Les cryptos se sont échangées ces dernières semaines comme des actions technos. Avec les tensions en Ukraine et les hausses prochaines des taux d’intérêt de la Fed, les investisseurs s’en débarrassent pour d’autres valeurs refuges. Le bitcoin devrait alors traverser une période baissière étendue, un « crypto winter » comme on dit dans le milieu. Une sorte de période hivernale durant laquelle la technologie a cependant l’opportunité de s’améliorer et de trouver davantage d’applications, afin d’être encore plus largement adoptée.
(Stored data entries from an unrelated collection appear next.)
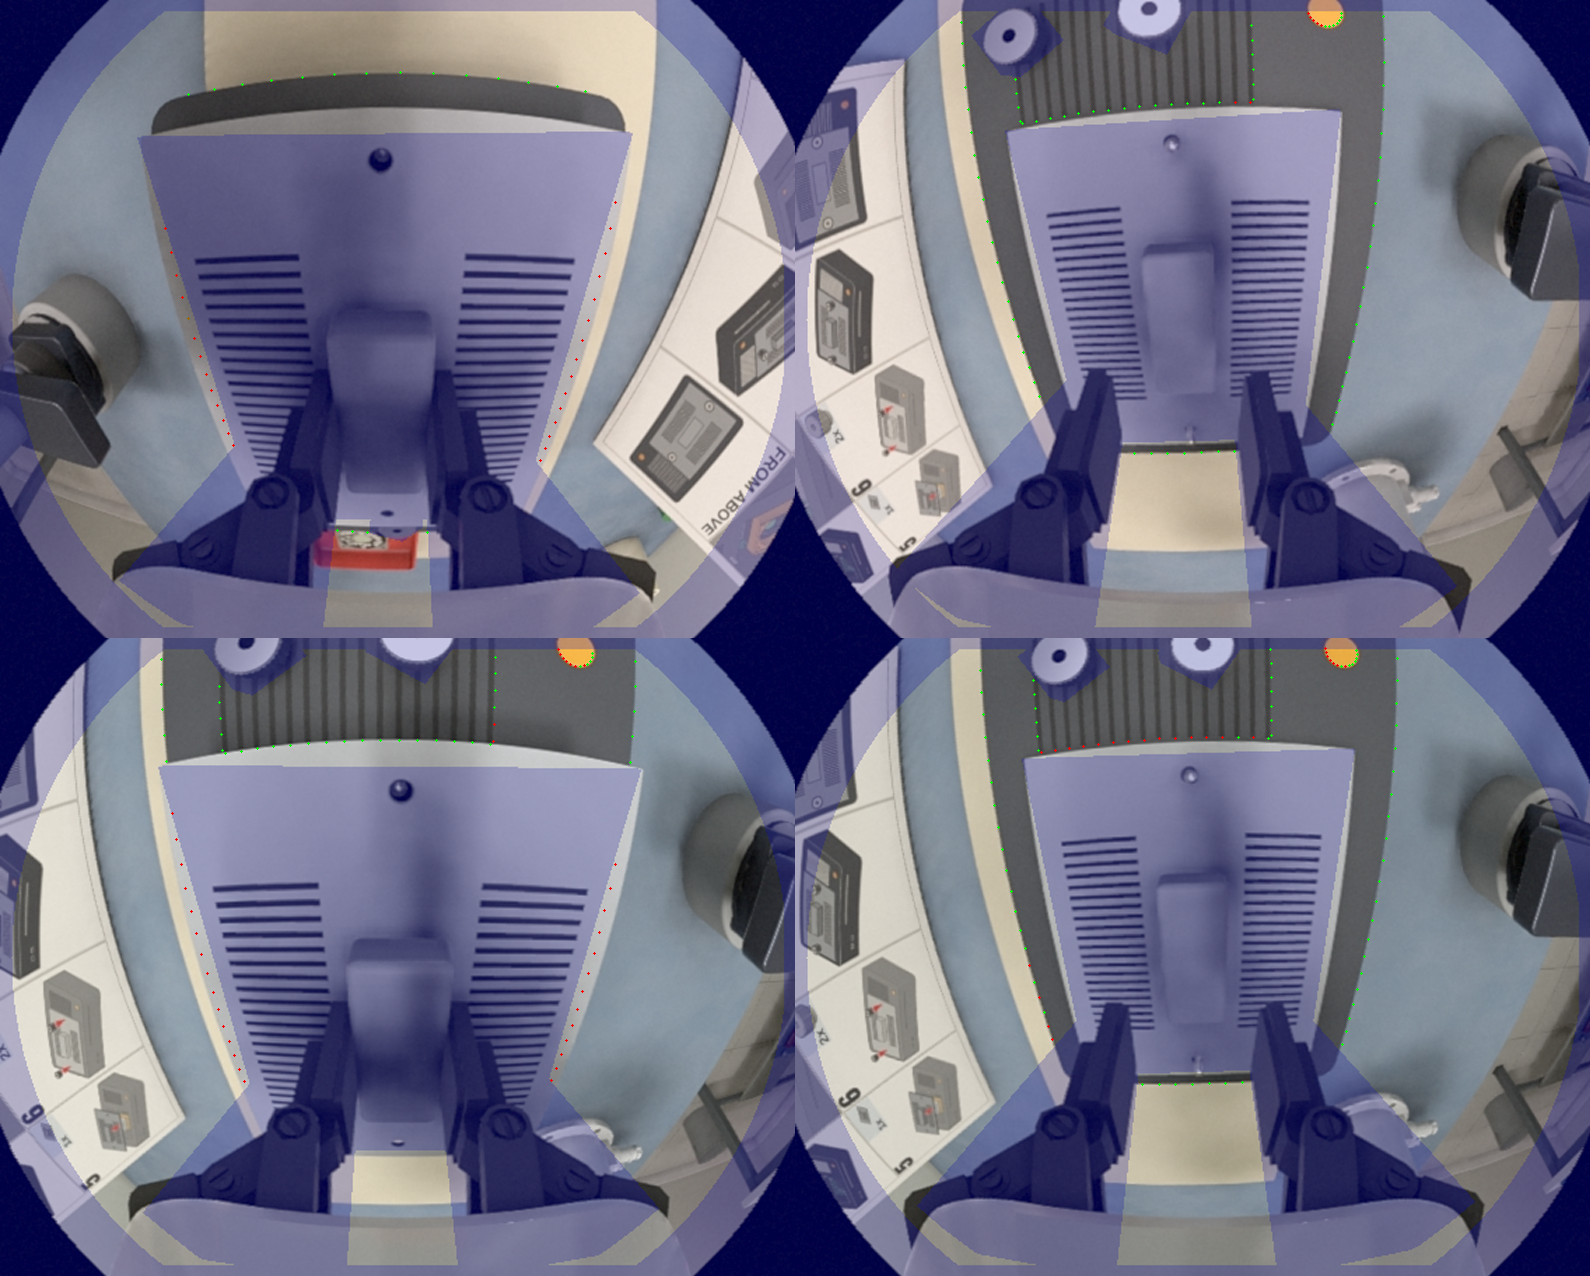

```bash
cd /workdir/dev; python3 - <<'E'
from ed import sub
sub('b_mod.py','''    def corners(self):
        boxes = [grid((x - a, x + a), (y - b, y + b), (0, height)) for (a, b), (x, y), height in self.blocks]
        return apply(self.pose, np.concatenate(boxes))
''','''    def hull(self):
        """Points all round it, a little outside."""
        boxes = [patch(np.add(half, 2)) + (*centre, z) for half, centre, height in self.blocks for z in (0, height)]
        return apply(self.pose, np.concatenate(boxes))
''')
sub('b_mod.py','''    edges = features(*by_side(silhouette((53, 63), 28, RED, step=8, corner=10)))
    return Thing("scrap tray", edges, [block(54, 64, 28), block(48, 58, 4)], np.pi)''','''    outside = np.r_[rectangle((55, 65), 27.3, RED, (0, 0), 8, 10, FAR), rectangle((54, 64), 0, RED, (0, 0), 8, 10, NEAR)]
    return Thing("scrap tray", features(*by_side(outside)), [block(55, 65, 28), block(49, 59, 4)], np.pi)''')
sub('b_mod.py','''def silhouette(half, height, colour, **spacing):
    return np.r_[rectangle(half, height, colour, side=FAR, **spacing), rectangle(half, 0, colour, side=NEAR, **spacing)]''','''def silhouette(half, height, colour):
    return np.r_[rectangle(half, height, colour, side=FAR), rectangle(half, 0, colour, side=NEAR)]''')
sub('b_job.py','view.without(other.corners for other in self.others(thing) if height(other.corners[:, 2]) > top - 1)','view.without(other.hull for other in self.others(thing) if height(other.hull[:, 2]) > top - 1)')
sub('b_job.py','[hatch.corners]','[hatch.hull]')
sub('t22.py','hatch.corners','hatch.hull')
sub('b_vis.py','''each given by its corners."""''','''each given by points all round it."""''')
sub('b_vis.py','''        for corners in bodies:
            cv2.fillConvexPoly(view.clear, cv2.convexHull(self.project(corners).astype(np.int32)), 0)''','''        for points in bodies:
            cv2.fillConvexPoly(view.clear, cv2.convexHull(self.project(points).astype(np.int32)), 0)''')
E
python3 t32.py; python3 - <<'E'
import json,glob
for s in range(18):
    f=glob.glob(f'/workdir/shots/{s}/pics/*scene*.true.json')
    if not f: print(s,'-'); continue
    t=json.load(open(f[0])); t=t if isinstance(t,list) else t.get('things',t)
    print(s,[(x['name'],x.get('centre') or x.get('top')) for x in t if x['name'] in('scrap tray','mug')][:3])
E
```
Le bitcoin, les cryptomonnaies et la finance décentralisée ont parfois été considérés comme des valeurs-refuges en période de troubles sur les marchés, comme des actifs « décentralisés », précisément, des systèmes financiers. Mais depuis quelques mois, il s’est avéré que les cryptos étaient échangées comme les actions sur les marchés boursiers, en suivant l’actualité. Où se situe vraiment le bitcoin dans ces deux catégories de produit d’investissement? La question reste complexe et sujette à interprétation.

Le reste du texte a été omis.